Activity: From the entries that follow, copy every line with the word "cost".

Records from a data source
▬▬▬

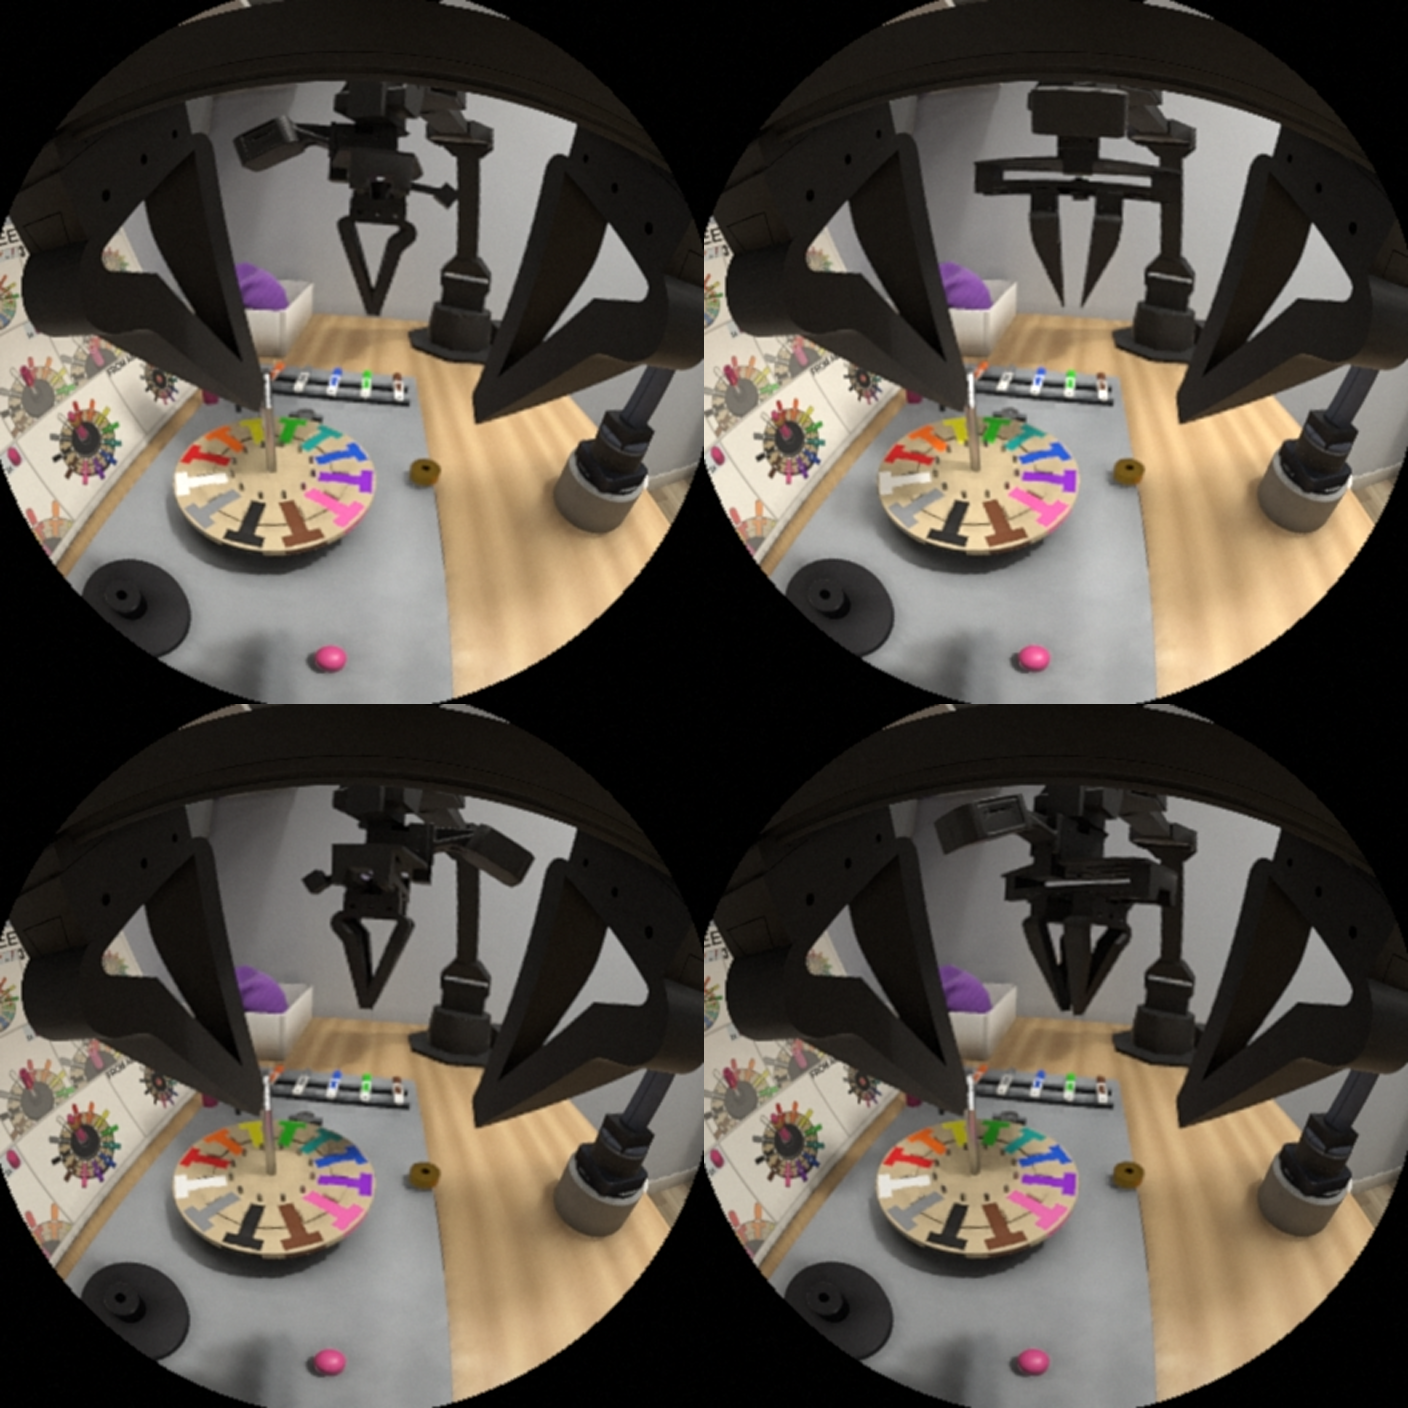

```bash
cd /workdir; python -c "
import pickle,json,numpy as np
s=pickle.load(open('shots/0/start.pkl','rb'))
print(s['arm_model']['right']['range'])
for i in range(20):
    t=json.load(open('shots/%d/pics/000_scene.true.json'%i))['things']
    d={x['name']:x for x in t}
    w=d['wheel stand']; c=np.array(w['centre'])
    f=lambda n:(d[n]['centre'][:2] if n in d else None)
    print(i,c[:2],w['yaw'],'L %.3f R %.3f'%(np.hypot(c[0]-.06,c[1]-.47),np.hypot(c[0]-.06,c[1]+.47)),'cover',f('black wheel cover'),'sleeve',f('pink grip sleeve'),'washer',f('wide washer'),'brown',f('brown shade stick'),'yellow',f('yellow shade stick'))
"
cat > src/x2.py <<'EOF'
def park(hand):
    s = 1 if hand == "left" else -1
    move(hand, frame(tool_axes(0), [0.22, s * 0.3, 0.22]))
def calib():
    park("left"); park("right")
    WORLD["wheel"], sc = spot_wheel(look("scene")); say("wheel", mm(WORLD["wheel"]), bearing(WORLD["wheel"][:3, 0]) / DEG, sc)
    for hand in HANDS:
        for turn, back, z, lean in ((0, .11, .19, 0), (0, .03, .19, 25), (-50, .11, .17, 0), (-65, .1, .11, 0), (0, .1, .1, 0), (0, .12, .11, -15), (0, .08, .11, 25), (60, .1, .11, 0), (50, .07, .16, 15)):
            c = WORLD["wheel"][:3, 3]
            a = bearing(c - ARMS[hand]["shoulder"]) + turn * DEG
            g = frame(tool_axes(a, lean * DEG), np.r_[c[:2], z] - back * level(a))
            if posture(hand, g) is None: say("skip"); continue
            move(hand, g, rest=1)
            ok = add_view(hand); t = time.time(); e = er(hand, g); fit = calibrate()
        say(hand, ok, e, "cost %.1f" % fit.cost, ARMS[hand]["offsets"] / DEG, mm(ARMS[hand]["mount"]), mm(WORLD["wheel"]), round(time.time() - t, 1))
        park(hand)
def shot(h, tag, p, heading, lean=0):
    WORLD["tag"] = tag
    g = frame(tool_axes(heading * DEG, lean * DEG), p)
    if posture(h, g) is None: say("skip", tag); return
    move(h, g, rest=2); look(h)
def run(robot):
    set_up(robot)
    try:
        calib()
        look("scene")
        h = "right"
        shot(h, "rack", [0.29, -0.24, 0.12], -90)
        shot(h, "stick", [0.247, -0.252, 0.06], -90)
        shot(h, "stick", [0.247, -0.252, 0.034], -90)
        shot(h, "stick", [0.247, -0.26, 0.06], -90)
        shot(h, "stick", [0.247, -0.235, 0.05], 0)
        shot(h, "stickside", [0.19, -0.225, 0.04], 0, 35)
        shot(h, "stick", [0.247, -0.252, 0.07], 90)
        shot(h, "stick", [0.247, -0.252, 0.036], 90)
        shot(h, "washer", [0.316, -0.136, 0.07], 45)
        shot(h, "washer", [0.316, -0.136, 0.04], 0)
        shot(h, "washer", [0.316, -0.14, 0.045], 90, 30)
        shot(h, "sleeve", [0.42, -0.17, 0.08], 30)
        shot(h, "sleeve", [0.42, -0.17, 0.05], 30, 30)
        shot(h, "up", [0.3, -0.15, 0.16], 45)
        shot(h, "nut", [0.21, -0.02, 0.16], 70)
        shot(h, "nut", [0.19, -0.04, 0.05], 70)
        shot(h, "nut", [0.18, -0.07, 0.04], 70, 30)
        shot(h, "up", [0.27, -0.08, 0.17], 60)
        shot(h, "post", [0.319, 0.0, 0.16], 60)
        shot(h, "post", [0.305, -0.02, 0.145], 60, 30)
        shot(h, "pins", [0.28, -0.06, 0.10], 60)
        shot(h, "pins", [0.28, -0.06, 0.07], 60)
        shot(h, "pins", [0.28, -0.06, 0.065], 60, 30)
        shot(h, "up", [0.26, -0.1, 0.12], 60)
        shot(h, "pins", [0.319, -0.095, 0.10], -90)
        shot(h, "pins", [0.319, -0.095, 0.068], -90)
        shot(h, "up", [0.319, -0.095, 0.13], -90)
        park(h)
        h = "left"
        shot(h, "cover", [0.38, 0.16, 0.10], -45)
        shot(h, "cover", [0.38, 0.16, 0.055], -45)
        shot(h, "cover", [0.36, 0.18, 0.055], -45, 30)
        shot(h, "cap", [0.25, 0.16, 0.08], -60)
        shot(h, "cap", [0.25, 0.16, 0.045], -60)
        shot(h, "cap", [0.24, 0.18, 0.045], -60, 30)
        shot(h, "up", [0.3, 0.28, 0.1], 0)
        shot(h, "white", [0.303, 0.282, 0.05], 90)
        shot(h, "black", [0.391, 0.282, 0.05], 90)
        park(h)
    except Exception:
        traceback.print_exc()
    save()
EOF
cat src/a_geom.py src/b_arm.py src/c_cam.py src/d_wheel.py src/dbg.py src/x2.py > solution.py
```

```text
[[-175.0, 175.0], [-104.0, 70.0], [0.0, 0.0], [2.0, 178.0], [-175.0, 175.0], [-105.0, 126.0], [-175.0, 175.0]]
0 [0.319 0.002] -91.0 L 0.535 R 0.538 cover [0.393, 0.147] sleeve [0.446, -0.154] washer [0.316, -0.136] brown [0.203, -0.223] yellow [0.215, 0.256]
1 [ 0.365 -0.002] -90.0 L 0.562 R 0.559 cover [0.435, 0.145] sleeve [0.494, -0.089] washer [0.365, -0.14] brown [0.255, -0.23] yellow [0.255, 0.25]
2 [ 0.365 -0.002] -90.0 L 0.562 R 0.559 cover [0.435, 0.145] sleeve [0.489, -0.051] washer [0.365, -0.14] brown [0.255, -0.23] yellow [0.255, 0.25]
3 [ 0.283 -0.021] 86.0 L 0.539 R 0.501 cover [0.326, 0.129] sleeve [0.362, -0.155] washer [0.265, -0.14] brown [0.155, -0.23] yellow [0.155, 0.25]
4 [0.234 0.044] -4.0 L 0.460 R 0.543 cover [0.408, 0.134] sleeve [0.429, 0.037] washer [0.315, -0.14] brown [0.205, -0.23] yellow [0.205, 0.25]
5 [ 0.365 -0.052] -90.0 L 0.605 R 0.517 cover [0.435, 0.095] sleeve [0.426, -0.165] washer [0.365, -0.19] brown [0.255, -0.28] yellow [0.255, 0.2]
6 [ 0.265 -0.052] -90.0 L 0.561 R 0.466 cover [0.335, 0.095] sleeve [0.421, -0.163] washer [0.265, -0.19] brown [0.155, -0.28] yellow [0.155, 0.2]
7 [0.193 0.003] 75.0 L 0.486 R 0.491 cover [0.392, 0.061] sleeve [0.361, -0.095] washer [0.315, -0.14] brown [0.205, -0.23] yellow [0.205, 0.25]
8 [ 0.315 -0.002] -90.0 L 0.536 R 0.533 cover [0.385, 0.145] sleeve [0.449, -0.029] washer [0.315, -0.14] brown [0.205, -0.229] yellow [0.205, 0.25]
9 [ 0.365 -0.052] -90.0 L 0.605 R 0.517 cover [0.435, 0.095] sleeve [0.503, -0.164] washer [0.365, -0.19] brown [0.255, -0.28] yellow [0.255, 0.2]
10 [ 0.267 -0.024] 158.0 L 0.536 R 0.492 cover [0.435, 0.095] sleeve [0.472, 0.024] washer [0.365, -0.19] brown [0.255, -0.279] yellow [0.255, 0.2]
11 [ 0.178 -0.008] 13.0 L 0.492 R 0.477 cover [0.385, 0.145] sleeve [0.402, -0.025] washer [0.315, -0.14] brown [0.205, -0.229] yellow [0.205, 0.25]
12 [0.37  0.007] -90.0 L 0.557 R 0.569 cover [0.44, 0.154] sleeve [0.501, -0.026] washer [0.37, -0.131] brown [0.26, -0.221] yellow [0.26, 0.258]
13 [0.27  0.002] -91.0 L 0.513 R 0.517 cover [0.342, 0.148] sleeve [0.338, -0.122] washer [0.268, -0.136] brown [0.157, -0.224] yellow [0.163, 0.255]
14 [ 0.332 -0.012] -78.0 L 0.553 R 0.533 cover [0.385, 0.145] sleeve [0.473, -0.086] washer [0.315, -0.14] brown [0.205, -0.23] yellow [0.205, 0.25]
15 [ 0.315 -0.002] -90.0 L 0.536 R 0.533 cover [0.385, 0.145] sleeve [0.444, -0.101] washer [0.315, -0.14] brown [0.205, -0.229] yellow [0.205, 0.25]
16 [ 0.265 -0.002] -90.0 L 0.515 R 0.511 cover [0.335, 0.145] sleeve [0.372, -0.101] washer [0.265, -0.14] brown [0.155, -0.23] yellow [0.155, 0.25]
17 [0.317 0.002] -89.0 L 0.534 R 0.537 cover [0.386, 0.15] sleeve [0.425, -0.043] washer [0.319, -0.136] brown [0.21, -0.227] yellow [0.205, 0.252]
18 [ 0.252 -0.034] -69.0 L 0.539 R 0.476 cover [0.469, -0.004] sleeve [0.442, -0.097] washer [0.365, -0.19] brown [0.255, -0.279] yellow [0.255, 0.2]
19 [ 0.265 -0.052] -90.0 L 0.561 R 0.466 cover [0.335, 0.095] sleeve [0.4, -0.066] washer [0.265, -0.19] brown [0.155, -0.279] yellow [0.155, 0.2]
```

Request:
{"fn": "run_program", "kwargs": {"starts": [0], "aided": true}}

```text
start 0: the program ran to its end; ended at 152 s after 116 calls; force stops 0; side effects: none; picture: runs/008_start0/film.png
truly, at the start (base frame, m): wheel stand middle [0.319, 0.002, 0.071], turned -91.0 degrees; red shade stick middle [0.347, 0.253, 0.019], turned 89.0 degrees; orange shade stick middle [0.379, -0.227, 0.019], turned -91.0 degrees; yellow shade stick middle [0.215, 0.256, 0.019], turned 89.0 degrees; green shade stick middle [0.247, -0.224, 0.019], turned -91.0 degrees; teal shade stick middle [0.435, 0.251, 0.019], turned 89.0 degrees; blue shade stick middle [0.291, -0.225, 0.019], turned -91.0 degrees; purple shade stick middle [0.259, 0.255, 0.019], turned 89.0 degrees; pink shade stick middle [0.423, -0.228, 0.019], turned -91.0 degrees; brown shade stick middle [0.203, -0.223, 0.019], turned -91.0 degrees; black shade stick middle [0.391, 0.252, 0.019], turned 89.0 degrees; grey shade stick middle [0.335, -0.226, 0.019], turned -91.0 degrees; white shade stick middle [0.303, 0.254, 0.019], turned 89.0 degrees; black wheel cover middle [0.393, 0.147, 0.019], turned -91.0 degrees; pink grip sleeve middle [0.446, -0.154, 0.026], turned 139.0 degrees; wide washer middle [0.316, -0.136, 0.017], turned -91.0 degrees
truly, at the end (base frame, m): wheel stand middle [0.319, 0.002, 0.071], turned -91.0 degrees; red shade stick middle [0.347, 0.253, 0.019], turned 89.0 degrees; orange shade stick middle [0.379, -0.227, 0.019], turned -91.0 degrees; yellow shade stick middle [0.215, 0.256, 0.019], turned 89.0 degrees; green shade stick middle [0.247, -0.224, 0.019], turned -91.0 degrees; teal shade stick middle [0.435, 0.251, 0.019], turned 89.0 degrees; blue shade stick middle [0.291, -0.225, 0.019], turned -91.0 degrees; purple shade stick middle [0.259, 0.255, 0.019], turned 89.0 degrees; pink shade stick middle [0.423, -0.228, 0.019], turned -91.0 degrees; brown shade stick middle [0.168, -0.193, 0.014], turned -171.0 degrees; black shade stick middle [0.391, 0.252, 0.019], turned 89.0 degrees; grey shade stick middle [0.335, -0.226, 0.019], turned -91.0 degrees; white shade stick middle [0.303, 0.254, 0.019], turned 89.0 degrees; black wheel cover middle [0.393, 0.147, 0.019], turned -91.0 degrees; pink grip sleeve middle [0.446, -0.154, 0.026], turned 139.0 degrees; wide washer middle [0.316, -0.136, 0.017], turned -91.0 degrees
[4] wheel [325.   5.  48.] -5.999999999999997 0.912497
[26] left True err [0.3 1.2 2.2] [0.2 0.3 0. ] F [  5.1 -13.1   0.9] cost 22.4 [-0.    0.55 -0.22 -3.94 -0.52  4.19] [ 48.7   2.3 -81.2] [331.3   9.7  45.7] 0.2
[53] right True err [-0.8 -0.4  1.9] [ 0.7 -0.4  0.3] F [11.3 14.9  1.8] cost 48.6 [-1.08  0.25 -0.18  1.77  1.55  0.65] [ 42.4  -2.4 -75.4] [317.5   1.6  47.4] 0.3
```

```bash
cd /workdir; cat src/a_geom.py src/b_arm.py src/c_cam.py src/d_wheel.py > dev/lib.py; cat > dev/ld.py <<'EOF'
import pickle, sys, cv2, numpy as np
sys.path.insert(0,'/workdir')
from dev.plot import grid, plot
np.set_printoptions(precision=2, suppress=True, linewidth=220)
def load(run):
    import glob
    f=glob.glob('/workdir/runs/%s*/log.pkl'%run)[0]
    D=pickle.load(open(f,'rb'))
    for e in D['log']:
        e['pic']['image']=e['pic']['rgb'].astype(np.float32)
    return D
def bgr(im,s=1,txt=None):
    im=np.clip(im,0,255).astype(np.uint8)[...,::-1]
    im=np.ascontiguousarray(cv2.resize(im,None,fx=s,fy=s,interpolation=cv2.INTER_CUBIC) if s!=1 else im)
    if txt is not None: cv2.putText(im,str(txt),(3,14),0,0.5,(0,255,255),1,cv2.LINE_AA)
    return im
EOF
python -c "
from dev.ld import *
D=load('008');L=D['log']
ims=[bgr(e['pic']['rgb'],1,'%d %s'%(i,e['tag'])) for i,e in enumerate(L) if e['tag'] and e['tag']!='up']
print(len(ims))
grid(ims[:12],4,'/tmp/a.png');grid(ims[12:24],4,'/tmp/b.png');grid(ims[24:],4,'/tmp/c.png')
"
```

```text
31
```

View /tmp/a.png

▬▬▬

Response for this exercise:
        say(hand, ok, e, "cost %.1f" % fit.cost, ARMS[hand]["offsets"] / DEG, mm(ARMS[hand]["mount"]), mm(WORLD["wheel"]), round(time.time() - t, 1))
[26] left True err [0.3 1.2 2.2] [0.2 0.3 0. ] F [  5.1 -13.1   0.9] cost 22.4 [-0.    0.55 -0.22 -3.94 -0.52  4.19] [ 48.7   2.3 -81.2] [331.3   9.7  45.7] 0.2
[53] right True err [-0.8 -0.4  1.9] [ 0.7 -0.4  0.3] F [11.3 14.9  1.8] cost 48.6 [-1.08  0.25 -0.18  1.77  1.55  0.65] [ 42.4  -2.4 -75.4] [317.5   1.6  47.4] 0.3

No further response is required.